The Voice of Bates College Since 1873

The Bates Student

The Voice of Bates College Since 1873

The Bates Student

The Voice of Bates College Since 1873

The Bates Student

Who is Clayton Spencer?


Clayton Spencer is a name immediately familiar to anyone who knows Bates College. She is Bates’ eighth president as well as a great fundraiser, but we want to know more about the lady behind Bates and how she got here.

Growing up in the South, Spencer’s father was president of two different colleges. Living on these campuses exposed Spencer to new ideas and passions. She remarks, “growing up on a college campus in a small town was fabulous because every time a speaker or visitor came to campus they would come to our house for dinner, and I was very fascinated with the adult conversations…”

When it came time for college, Spencer knew she wanted to go to an institution that valued the liberal arts style of education. “I grew up with a model: you went to a liberal arts college for college, because you wanted the close relationship with faculty, and then in graduate or professional school, go to the best one you can find, right?” Spencer tells.

Williams College provided her  wtih a positive undergraduate education, one marked by close faculty relationships and the liberal arts style of education for which she was looking. Oxford University, which exposed her to a different type of learning style, was next on the educational docket.

After spending the first twenty-five years of her life on college or university campuses, Spencer believed she would pursue a career as an academic. Instead, she pivoted in her career path, opting for law school after Oxford University.

“I grew up thinking I’d be a straight academic, and then I became so interested in the world that it felt like law was a better choice for me. But even when I went to law school, I said that I wanted to work in education, and I imagined that I might want to be a university general counsel,” she notes. She worked her first year out of Yale law school as a clerk, then at a firm doing litigation, and finally as a federal prosecutor.

“Those were all good experiences that, in one sense, toughened me up as a professional, but I also knew deep in my heart that it wasn’t purposeful work for me. It wasn’t work that was aligned with who I am. So, I really came alive when I left being a prosecutor and went to Washington and was chief education counsel for Senator Kennedy—that was fabulous, because that was the intersection of law and education…” admits Spencer.

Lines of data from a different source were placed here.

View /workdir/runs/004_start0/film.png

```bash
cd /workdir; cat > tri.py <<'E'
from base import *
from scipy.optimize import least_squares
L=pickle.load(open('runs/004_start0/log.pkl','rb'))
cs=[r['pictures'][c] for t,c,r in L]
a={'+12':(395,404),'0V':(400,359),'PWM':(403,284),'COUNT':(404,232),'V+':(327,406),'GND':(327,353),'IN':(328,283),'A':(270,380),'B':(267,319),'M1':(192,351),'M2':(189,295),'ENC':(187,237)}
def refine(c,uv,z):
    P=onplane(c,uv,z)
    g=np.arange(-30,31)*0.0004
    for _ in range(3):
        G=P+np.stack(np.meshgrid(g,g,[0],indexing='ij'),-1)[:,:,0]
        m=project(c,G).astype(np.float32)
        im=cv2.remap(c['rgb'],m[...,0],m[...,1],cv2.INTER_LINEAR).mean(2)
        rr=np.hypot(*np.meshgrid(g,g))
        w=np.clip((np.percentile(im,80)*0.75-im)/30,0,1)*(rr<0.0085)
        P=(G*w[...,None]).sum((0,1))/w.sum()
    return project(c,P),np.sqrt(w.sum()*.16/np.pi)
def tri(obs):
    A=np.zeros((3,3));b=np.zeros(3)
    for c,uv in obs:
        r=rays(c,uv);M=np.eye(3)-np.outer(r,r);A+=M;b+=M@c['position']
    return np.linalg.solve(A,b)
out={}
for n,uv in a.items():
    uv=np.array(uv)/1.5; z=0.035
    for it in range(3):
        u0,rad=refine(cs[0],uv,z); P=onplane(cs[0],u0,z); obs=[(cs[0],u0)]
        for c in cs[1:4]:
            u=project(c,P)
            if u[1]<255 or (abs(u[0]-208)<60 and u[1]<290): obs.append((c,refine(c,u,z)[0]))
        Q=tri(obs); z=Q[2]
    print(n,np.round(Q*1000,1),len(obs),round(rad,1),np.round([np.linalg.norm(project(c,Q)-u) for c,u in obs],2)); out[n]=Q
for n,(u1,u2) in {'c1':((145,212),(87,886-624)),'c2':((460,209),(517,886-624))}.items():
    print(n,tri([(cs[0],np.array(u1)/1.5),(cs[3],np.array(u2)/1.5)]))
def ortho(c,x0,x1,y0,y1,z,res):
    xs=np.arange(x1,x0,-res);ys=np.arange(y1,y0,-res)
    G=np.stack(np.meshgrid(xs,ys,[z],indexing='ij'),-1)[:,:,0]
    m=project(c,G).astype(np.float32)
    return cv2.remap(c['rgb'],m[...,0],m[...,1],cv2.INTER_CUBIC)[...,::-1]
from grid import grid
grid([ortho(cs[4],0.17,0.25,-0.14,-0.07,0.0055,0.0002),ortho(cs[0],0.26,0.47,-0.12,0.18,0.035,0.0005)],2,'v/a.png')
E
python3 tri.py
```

After working in Washington in the Senate at the junction of law and education, she and her family, moved back up to Boston where she was offered a consulting job by the Head of Government Relations and Communications at Harvard.

Her stint at Harvard lasted fifteen years and was “pure joy” with the trials and tribulations that any job has. Working there allowed her to use the skills learned on Capitol Hill, but also provided an avenue for her to be around higher education again, the flow of ideas. According to Spencer, most jobs have a shelf life, so when the fifteen-year mark at Harvard came around, she started looking for a new challenge.

But why Bates? Why go back to the small liberal arts world when you have already gotten acclimated to places like Oxford, Yale, and Harvard?

In her own words Spencer notes, “I have an irrational passion for Maine. I love Maine…For me, New England had always had a romance to it, and once you’re in New England, then you pick the most romantic state: it’s this big, naturally beautiful state with mountains and ocean and moose…I’m a cliché. I’m a summer person who thought Maine was all about those summer experiences, and of course, you realize the reality of Maine is much more complex. But as far as I’m concerned, it makes it much more interesting. I had a secret fascination, and compulsion to go to Maine, and everybody knew this about me.”

Spencer, the southerner turned Mainer, knew she wanted to make a life for herself in this corner of New England. When the position for President of Bates opened, she jumped at the chance.

“What is best about Bates long predated me,” she notes. “But my job is to bring strength to strength, to make the institution stronger by the time I leave than it was when I got here in a variety of ways, and hopefully to have joy and colleagueship while that’s going on.”